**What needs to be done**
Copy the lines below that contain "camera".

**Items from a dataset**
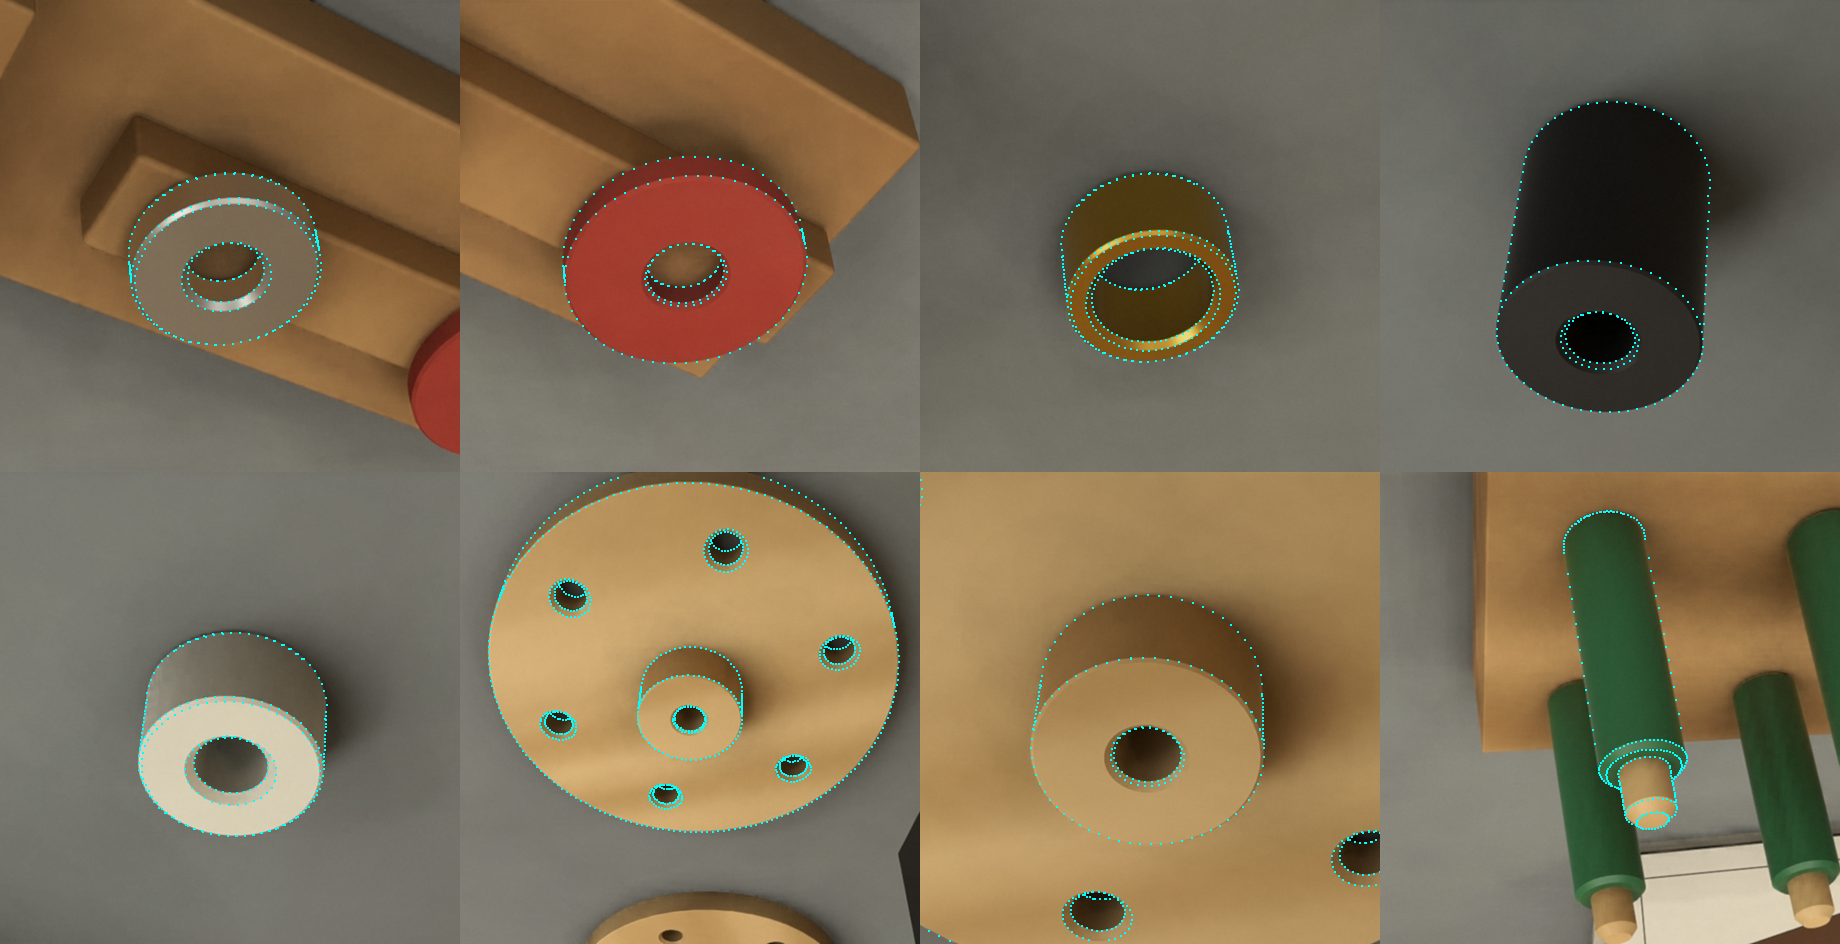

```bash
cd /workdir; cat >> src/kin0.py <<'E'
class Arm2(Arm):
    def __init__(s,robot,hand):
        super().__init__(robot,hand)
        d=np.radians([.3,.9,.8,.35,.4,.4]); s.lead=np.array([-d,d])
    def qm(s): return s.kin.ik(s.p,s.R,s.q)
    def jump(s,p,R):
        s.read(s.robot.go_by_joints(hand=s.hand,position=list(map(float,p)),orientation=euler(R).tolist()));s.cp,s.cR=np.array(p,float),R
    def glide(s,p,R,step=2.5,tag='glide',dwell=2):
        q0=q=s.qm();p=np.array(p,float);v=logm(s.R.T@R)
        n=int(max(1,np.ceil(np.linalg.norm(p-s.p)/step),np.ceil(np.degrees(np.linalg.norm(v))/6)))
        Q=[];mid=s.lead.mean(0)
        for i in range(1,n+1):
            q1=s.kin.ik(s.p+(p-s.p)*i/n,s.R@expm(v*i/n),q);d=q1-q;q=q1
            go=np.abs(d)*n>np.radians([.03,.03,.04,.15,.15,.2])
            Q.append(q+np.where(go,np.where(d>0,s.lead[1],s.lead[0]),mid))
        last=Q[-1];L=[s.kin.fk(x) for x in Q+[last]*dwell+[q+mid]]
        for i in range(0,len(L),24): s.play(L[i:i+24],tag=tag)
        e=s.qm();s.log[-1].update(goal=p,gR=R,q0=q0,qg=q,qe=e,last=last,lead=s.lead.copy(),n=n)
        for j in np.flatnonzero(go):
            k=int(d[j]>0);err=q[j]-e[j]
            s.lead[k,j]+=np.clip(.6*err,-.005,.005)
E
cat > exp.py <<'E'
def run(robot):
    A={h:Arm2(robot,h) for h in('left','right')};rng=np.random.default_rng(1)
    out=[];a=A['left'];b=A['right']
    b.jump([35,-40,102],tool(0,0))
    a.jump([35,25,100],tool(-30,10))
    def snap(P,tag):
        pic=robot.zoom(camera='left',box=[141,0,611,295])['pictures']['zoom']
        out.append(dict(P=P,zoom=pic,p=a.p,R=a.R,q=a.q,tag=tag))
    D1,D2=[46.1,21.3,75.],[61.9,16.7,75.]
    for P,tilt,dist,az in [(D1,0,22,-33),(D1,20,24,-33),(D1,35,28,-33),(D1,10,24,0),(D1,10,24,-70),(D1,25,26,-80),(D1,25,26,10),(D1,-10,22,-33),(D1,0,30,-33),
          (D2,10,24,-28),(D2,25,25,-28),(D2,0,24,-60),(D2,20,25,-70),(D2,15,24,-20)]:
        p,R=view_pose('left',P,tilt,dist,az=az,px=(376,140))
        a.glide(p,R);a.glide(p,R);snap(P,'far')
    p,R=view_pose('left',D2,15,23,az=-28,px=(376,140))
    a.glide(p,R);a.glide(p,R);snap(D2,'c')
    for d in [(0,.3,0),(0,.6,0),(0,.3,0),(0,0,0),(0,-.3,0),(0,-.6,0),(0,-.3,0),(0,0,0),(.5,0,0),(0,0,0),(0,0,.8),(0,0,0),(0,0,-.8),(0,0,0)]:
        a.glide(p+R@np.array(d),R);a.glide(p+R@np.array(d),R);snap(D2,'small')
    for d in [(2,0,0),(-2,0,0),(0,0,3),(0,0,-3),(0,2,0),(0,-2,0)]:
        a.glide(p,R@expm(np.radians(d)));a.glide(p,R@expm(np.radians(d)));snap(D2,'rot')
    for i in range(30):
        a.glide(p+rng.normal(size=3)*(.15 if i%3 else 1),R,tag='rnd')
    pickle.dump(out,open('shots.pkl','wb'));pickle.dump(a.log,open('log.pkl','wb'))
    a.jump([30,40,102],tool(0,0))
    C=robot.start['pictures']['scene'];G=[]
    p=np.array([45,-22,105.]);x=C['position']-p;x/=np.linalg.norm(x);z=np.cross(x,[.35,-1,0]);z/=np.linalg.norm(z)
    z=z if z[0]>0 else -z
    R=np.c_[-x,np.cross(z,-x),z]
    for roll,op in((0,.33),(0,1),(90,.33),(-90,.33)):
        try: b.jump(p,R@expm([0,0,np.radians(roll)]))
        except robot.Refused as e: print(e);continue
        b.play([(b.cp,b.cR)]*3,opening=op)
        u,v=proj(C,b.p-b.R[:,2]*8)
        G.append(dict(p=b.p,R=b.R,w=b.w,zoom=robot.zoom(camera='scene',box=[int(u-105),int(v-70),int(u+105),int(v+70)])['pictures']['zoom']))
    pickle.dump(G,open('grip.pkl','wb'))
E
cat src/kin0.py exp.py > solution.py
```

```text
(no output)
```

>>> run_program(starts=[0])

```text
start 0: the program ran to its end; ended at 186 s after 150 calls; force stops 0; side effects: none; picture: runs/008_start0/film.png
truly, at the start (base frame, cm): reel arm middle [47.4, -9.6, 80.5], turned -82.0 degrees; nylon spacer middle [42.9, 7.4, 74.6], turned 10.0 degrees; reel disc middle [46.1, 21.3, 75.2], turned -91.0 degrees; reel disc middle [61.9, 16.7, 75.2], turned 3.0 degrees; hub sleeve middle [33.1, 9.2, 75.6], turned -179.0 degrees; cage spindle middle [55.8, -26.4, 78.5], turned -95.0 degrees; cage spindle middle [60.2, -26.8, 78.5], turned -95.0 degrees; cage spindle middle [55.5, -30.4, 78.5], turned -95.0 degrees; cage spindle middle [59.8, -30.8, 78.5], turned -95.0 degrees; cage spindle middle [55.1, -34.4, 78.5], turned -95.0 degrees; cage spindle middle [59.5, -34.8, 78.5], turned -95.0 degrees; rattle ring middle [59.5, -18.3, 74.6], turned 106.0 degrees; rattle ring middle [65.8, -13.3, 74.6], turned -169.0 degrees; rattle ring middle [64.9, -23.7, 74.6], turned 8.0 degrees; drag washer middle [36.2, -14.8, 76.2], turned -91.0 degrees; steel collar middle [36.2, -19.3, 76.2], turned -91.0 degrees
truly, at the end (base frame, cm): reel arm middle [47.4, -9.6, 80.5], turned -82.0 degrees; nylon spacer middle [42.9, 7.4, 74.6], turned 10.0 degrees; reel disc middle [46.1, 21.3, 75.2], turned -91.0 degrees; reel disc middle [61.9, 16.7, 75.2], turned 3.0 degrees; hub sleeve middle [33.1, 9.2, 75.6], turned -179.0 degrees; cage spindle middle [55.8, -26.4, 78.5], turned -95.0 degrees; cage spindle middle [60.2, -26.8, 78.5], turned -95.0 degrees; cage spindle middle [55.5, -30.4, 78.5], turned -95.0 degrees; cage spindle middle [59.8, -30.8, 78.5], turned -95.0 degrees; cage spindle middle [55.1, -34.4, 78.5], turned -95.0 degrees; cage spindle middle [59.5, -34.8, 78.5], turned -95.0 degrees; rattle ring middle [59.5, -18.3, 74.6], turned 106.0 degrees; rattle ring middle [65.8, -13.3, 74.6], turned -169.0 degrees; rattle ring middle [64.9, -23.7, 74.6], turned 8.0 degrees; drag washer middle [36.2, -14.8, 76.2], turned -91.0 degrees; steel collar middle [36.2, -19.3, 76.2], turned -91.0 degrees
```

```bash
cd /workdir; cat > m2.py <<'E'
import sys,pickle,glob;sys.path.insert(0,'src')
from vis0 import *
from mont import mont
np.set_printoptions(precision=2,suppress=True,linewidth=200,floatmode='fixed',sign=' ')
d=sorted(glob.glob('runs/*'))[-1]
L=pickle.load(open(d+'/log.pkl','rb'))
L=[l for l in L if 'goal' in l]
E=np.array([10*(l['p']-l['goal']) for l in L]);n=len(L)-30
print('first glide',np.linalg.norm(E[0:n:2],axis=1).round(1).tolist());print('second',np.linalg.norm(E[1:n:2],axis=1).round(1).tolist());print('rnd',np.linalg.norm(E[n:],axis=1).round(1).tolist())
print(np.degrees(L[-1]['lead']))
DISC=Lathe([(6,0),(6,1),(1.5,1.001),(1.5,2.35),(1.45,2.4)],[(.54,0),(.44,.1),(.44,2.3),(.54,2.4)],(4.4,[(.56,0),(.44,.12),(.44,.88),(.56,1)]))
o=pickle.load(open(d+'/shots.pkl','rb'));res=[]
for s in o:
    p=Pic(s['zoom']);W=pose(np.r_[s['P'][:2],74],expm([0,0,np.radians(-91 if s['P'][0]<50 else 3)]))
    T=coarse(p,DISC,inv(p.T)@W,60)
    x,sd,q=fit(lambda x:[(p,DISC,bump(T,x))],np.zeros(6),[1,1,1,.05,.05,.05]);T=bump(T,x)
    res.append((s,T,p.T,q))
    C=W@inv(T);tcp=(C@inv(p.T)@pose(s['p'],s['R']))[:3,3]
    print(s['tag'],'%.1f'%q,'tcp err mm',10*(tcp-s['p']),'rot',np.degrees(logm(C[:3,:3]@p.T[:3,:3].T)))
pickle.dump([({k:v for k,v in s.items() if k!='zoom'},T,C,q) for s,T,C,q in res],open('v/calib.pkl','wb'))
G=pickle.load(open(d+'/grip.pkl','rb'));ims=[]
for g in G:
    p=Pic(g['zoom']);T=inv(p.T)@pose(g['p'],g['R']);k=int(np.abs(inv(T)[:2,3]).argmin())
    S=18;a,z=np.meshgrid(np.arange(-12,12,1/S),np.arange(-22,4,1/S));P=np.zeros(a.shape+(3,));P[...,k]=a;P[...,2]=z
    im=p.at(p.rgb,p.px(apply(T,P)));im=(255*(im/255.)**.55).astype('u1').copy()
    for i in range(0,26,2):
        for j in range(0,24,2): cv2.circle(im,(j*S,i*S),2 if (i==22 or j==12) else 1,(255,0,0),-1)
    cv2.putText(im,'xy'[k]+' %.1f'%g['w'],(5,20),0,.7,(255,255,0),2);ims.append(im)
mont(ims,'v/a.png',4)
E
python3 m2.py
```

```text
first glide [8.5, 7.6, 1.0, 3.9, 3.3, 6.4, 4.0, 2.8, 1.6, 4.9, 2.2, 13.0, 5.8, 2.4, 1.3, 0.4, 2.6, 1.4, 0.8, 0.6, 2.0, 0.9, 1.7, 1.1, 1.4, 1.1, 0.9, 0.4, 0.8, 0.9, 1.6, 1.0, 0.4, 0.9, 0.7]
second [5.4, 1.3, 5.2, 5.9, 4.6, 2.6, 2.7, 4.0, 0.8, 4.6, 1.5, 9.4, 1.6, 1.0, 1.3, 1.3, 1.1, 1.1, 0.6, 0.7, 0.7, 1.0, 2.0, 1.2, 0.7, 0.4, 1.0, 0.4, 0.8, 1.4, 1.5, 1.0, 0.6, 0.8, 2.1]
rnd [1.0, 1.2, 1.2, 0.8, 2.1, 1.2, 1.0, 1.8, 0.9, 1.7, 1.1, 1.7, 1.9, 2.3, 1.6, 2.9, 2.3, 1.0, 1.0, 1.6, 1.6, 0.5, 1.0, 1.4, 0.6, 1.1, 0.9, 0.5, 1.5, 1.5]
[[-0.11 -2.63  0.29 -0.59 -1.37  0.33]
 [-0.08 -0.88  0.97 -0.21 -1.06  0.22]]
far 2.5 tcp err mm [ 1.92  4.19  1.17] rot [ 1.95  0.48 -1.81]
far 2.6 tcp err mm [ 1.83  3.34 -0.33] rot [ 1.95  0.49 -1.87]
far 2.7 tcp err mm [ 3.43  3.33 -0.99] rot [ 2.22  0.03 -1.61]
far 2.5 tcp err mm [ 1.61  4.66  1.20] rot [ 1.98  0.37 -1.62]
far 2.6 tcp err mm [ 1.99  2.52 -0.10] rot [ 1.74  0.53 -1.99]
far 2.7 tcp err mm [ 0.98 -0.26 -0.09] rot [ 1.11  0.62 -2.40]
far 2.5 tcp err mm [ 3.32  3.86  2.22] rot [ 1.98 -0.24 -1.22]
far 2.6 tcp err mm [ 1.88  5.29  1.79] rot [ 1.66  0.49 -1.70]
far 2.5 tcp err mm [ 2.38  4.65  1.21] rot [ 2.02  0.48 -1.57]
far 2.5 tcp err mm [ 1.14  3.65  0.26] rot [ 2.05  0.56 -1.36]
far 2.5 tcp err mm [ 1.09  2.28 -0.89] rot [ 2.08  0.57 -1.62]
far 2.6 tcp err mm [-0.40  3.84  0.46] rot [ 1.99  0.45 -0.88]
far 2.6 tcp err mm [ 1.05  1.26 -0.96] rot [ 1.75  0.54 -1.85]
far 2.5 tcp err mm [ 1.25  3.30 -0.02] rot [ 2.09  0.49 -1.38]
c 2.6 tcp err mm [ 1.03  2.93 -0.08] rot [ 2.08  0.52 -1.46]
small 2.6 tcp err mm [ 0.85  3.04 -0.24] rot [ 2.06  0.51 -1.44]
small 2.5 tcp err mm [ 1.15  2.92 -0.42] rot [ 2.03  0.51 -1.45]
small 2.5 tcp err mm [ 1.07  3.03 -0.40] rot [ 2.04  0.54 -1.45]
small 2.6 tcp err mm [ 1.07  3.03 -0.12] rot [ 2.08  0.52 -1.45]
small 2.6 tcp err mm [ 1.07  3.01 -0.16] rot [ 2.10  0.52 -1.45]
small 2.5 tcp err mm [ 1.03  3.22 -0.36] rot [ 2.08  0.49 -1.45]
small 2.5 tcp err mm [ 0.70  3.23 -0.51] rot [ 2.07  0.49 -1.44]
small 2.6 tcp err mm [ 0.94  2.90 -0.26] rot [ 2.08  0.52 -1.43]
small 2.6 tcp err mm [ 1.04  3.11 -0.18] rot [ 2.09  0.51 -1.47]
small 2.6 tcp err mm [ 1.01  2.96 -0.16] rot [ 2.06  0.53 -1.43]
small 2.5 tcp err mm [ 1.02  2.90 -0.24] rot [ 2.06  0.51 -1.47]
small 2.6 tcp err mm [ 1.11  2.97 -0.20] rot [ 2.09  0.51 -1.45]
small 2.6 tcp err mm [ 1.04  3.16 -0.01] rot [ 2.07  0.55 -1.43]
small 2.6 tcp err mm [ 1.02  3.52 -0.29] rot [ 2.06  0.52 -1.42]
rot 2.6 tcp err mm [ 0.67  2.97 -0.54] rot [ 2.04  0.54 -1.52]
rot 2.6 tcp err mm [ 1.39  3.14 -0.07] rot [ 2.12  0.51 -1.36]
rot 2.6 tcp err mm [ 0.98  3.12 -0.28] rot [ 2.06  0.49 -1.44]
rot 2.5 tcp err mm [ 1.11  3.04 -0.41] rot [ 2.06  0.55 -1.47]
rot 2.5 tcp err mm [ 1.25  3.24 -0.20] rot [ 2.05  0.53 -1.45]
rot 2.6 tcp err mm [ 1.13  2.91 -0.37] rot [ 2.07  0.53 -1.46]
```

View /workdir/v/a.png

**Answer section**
        pic=robot.zoom(camera='left',box=[141,0,611,295])['pictures']['zoom']
        G.append(dict(p=b.p,R=b.R,w=b.w,zoom=robot.zoom(camera='scene',box=[int(u-105),int(v-70),int(u+105),int(v+70)])['pictures']['zoom']))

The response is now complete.